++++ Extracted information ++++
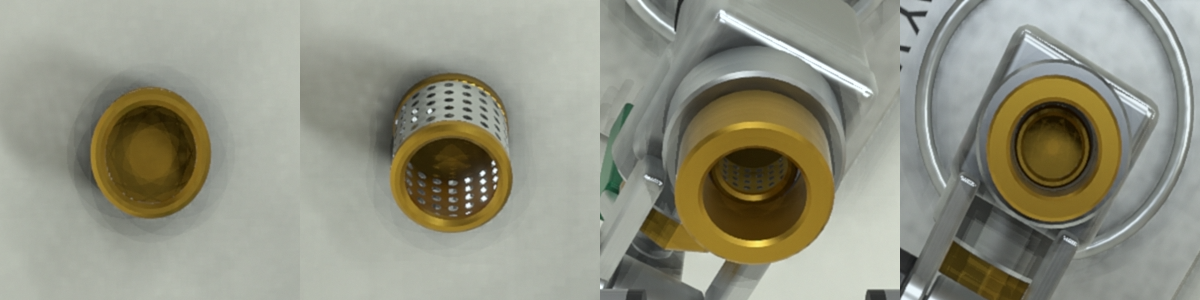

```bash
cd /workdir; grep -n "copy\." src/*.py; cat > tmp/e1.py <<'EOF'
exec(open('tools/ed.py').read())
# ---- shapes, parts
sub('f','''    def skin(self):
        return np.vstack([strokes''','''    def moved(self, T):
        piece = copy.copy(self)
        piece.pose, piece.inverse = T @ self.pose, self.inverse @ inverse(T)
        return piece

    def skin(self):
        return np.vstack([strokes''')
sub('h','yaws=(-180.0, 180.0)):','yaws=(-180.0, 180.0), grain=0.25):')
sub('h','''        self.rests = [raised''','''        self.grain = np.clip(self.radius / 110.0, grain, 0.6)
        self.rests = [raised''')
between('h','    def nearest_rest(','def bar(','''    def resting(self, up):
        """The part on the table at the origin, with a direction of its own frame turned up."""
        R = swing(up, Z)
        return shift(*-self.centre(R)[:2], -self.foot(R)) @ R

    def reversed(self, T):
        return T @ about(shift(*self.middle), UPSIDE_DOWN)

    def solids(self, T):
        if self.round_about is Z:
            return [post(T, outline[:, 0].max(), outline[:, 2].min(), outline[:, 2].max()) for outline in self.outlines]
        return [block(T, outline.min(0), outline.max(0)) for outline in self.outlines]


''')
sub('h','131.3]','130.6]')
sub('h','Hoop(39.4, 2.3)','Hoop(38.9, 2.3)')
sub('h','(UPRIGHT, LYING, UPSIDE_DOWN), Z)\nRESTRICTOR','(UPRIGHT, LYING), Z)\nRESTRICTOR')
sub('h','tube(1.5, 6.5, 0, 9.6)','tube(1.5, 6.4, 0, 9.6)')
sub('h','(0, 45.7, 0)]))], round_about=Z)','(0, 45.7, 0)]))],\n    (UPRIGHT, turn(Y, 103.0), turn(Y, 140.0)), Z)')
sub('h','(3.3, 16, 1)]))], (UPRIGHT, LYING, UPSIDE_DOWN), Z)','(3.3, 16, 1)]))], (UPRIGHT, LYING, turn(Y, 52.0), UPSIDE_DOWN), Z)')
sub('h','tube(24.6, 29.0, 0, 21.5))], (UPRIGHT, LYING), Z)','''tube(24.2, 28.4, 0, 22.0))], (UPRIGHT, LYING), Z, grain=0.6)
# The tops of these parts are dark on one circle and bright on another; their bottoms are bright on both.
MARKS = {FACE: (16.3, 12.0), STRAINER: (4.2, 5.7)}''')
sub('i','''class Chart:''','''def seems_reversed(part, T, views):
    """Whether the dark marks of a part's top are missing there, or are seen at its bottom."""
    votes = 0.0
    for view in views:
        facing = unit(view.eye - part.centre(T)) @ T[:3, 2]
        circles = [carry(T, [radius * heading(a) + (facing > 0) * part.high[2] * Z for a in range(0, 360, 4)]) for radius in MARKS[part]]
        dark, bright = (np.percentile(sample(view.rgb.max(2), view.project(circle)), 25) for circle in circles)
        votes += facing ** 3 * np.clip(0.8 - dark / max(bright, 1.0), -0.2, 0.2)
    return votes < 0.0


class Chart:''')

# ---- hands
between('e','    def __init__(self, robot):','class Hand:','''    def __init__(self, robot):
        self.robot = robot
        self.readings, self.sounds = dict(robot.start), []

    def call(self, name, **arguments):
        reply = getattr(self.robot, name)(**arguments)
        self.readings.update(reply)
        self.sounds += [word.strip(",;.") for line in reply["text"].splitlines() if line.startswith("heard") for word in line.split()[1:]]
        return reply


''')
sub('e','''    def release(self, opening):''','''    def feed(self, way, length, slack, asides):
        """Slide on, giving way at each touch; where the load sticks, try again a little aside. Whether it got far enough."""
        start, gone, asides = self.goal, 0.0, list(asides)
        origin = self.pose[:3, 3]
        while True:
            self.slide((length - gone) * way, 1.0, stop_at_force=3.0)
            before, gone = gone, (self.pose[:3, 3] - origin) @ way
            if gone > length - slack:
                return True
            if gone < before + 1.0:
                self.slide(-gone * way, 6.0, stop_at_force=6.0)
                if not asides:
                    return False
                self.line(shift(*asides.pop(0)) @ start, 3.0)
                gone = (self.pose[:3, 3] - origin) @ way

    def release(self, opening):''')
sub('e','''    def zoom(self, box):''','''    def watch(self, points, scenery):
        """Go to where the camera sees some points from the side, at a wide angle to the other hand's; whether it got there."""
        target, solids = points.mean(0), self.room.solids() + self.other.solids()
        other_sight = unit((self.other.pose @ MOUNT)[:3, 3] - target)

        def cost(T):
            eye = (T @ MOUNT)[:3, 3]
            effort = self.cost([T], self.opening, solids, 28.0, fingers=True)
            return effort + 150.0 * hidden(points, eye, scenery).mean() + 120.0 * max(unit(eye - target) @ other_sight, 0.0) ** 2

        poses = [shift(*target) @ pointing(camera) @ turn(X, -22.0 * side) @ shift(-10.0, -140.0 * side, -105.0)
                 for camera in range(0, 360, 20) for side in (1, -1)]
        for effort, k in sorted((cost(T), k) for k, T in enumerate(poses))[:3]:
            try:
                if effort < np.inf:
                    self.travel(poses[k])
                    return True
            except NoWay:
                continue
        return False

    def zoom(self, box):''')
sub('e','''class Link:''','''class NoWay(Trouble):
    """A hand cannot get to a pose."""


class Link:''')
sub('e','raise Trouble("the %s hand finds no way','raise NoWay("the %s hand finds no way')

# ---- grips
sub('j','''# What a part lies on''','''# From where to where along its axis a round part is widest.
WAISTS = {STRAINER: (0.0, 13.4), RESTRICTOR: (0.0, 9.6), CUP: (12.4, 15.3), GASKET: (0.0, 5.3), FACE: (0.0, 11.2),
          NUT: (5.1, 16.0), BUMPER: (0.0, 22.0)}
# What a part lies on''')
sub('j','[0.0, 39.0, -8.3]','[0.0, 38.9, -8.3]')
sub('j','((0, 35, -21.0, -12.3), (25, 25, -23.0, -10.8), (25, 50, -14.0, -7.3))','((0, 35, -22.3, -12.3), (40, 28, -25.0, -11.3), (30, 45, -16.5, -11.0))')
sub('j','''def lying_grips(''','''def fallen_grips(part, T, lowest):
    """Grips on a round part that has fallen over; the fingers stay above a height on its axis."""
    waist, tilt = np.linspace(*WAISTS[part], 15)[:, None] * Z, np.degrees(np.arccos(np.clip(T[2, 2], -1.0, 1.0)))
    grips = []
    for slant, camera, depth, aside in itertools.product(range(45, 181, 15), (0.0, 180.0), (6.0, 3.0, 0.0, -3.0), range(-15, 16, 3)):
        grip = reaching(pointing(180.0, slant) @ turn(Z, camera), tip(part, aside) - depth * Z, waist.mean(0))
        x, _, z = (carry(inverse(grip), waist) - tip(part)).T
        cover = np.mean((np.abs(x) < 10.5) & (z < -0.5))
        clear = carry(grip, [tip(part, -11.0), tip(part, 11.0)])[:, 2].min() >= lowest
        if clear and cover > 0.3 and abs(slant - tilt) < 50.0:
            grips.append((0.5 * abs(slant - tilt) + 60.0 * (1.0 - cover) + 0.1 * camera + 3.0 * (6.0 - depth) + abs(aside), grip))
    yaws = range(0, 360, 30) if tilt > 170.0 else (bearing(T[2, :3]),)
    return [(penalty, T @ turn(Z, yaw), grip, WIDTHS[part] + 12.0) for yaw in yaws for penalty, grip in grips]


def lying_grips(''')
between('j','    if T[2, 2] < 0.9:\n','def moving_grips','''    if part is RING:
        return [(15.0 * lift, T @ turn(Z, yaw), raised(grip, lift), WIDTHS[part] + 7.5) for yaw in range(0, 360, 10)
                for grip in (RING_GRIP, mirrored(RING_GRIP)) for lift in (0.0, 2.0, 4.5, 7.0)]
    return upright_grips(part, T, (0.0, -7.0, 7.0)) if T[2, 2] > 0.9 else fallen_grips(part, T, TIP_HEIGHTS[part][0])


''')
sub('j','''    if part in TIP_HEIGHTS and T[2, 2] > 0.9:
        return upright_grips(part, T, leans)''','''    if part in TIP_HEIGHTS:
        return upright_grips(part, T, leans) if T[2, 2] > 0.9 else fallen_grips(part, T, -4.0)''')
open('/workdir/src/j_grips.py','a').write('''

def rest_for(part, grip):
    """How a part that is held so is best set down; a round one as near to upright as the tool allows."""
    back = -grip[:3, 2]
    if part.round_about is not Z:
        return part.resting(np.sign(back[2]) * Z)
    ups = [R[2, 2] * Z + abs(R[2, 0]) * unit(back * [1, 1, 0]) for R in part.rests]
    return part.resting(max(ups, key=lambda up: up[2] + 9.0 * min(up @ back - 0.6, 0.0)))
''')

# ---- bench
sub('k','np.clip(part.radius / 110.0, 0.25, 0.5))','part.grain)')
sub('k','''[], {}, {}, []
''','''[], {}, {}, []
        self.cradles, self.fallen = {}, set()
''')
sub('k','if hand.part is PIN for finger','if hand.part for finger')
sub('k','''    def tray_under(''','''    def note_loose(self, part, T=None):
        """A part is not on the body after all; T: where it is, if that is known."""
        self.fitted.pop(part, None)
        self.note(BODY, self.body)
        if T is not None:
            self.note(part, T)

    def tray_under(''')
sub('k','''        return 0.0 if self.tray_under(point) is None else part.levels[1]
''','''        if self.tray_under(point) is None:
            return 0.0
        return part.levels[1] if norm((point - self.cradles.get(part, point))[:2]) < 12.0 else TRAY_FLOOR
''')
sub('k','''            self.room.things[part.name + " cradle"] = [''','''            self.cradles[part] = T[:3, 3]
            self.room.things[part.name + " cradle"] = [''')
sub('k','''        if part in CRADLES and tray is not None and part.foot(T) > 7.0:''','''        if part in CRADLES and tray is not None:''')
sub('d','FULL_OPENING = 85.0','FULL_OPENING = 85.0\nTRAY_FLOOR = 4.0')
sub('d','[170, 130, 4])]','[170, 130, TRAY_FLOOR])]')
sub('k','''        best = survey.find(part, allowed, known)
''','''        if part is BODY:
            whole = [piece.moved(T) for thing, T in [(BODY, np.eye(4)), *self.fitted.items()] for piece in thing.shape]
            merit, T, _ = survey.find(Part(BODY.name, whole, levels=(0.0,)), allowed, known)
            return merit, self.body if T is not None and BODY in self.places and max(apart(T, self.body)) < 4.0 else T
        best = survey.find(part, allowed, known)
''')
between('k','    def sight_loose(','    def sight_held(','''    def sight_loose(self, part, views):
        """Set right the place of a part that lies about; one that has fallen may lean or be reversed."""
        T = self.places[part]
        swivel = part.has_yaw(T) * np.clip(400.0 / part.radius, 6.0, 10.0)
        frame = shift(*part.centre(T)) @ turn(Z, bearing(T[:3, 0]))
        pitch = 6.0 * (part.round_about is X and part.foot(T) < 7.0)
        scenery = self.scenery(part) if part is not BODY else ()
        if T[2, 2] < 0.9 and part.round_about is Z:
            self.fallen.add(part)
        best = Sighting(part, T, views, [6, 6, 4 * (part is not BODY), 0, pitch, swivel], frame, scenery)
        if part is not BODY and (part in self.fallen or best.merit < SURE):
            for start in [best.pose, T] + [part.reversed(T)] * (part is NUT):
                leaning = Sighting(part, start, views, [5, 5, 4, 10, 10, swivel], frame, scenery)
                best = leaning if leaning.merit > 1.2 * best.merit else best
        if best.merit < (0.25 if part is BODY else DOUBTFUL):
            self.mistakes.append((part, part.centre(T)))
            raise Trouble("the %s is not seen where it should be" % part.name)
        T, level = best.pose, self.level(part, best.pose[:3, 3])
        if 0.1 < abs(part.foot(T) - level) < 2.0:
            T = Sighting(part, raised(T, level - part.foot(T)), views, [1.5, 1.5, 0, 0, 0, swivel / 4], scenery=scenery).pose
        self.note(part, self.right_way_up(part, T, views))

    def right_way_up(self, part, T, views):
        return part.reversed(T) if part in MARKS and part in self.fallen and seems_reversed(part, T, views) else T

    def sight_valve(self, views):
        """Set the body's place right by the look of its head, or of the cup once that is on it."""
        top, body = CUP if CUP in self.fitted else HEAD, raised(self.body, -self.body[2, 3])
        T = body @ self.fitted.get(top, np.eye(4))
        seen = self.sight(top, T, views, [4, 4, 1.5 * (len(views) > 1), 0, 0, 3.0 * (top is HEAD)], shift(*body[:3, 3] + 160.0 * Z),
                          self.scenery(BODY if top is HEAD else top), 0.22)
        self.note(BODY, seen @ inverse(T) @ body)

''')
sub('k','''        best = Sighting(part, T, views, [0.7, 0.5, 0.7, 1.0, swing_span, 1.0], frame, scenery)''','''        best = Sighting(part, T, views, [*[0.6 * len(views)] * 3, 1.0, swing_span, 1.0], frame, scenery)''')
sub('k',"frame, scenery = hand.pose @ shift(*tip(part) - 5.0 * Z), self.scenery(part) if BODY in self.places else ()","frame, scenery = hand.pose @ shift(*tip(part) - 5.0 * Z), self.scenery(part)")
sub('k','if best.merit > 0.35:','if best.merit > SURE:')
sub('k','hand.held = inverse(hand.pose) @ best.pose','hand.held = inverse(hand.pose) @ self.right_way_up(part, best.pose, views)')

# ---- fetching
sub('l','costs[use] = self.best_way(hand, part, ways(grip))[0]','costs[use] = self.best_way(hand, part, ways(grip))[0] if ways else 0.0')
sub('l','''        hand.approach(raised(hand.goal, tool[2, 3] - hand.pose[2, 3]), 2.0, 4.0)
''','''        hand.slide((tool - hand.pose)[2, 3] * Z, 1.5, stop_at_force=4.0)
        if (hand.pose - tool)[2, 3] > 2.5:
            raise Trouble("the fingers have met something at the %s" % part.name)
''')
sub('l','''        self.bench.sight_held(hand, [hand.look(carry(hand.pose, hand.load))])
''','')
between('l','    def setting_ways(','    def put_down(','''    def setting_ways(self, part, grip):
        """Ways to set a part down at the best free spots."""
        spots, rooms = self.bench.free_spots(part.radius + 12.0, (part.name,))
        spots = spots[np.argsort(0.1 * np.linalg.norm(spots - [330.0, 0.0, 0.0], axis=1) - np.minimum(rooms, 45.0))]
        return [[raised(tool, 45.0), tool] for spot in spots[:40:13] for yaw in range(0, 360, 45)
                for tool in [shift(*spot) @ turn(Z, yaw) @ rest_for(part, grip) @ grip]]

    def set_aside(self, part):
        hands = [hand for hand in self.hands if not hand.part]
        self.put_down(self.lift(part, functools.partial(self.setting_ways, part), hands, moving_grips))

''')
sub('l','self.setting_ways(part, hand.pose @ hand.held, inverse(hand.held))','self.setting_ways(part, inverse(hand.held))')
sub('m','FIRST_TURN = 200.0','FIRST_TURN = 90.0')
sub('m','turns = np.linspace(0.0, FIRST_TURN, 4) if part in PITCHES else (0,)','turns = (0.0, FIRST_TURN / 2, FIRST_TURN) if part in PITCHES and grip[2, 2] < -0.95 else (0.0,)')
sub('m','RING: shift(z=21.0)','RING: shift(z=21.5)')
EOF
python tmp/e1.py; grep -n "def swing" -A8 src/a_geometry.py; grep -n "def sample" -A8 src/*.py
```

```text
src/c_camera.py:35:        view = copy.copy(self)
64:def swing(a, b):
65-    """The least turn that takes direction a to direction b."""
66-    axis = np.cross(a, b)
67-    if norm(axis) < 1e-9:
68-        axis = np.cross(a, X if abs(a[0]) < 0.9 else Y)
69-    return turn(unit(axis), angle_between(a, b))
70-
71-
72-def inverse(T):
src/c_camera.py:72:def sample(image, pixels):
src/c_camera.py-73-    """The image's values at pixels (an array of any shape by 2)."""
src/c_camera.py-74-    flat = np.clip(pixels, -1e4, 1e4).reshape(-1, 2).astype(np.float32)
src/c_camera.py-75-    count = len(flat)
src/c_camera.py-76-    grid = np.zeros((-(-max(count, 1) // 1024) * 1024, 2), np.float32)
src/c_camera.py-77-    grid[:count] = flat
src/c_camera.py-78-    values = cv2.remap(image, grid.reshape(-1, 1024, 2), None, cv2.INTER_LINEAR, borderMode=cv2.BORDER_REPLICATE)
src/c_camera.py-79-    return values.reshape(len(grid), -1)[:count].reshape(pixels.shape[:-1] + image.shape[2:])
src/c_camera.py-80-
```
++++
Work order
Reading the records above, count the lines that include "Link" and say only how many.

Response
2